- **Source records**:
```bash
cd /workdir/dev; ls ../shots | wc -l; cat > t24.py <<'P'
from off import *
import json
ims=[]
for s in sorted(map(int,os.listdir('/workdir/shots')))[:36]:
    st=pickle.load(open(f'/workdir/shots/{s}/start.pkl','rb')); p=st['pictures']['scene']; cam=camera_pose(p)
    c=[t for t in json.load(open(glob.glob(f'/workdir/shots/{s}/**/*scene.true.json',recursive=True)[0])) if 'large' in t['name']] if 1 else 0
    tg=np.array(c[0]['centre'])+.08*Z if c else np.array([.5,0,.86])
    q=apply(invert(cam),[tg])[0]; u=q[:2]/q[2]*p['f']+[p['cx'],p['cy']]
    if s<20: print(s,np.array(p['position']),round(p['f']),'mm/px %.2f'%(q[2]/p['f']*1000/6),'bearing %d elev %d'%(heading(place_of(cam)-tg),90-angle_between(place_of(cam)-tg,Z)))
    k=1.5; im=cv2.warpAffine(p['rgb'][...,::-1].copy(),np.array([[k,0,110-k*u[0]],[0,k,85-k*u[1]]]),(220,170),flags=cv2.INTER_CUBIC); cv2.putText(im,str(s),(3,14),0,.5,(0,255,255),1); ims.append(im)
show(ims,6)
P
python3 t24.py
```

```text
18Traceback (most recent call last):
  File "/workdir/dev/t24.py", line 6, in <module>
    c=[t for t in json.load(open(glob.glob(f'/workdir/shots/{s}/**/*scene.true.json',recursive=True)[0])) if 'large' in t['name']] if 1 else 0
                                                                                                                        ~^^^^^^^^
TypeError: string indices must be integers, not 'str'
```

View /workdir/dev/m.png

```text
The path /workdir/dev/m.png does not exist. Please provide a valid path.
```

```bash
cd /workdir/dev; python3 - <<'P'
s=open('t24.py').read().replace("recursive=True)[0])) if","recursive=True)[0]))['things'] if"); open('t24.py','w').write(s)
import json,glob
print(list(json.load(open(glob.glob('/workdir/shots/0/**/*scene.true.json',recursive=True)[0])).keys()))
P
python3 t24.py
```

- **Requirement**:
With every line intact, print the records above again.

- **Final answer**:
```bash
cd /workdir/dev; ls ../shots | wc -l; cat > t24.py <<'P'
from off import *
import json
ims=[]
for s in sorted(map(int,os.listdir('/workdir/shots')))[:36]:
    st=pickle.load(open(f'/workdir/shots/{s}/start.pkl','rb')); p=st['pictures']['scene']; cam=camera_pose(p)
    c=[t for t in json.load(open(glob.glob(f'/workdir/shots/{s}/**/*scene.true.json',recursive=True)[0])) if 'large' in t['name']] if 1 else 0
    tg=np.array(c[0]['centre'])+.08*Z if c else np.array([.5,0,.86])
    q=apply(invert(cam),[tg])[0]; u=q[:2]/q[2]*p['f']+[p['cx'],p['cy']]
    if s<20: print(s,np.array(p['position']),round(p['f']),'mm/px %.2f'%(q[2]/p['f']*1000/6),'bearing %d elev %d'%(heading(place_of(cam)-tg),90-angle_between(place_of(cam)-tg,Z)))
    k=1.5; im=cv2.warpAffine(p['rgb'][...,::-1].copy(),np.array([[k,0,110-k*u[0]],[0,k,85-k*u[1]]]),(220,170),flags=cv2.INTER_CUBIC); cv2.putText(im,str(s),(3,14),0,.5,(0,255,255),1); ims.append(im)
show(ims,6)
P
python3 t24.py
```

```text
18Traceback (most recent call last):
  File "/workdir/dev/t24.py", line 6, in <module>
    c=[t for t in json.load(open(glob.glob(f'/workdir/shots/{s}/**/*scene.true.json',recursive=True)[0])) if 'large' in t['name']] if 1 else 0
                                                                                                                        ~^^^^^^^^
TypeError: string indices must be integers, not 'str'
```

View /workdir/dev/m.png

```text
The path /workdir/dev/m.png does not exist. Please provide a valid path.
```

```bash
cd /workdir/dev; python3 - <<'P'
s=open('t24.py').read().replace("recursive=True)[0])) if","recursive=True)[0]))['things'] if"); open('t24.py','w').write(s)
import json,glob
print(list(json.load(open(glob.glob('/workdir/shots/0/**/*scene.true.json',recursive=True)[0])).keys()))
P
python3 t24.py
```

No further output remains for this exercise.